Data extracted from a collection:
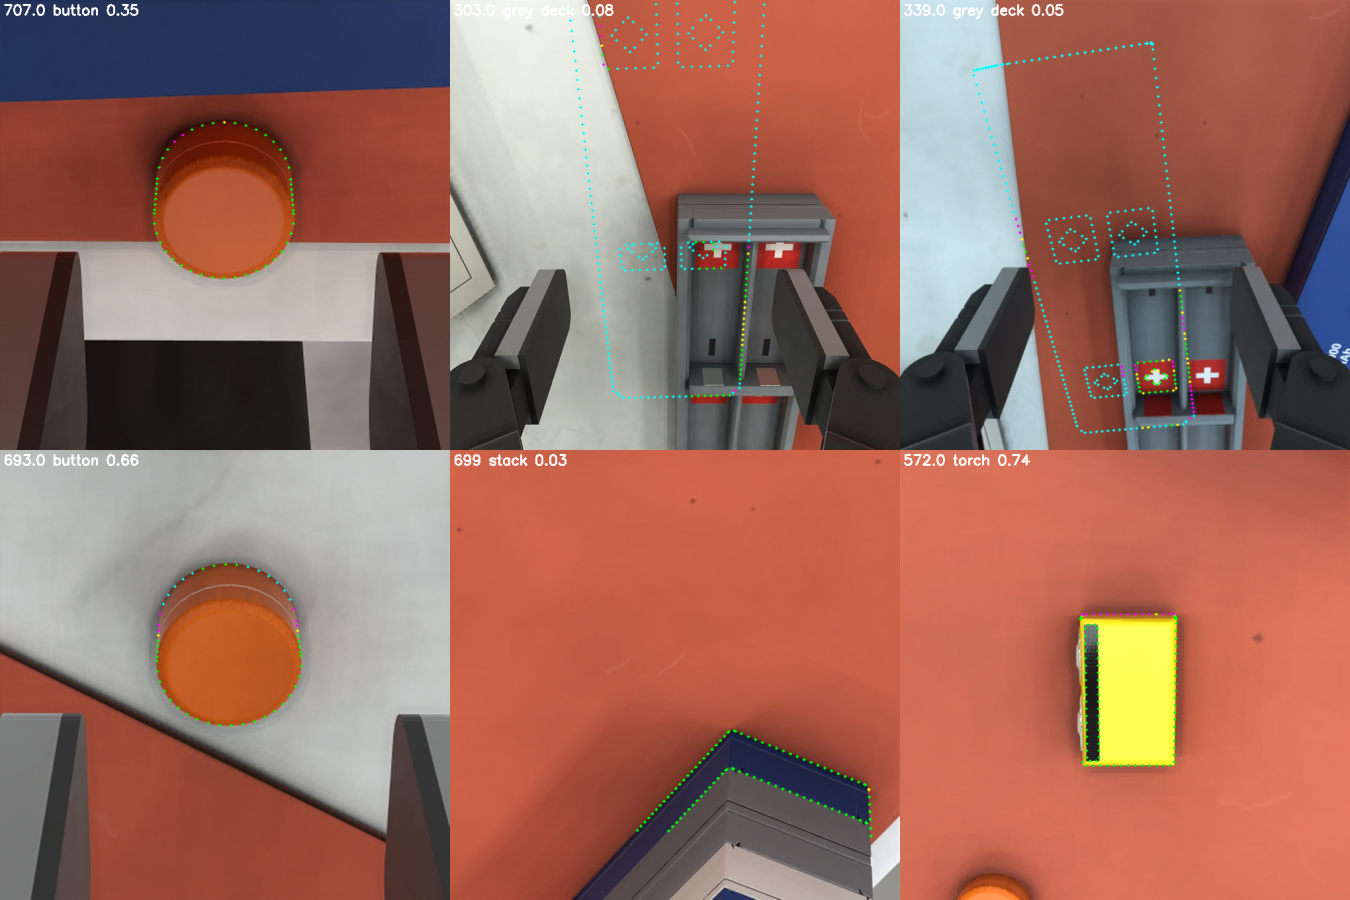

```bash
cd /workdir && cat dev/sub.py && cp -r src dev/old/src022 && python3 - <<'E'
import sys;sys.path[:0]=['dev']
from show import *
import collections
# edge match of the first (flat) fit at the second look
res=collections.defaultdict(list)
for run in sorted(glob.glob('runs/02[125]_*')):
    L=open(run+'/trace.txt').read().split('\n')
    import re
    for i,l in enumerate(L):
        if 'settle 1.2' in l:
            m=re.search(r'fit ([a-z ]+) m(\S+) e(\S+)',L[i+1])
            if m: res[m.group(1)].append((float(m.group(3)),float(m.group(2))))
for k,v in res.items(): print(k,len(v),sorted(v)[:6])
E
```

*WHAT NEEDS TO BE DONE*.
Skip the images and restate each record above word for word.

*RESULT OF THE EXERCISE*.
```bash
cd /workdir && cat dev/sub.py && cp -r src dev/old/src022 && python3 - <<'E'
import sys;sys.path[:0]=['dev']
from show import *
import collections
# edge match of the first (flat) fit at the second look
res=collections.defaultdict(list)
for run in sorted(glob.glob('runs/02[125]_*')):
    L=open(run+'/trace.txt').read().split('\n')
    import re
    for i,l in enumerate(L):
        if 'settle 1.2' in l:
            m=re.search(r'fit ([a-z ]+) m(\S+) e(\S+)',L[i+1])
            if m: res[m.group(1)].append((float(m.group(3)),float(m.group(2))))
for k,v in res.items(): print(k,len(v),sorted(v)[:6])
E
```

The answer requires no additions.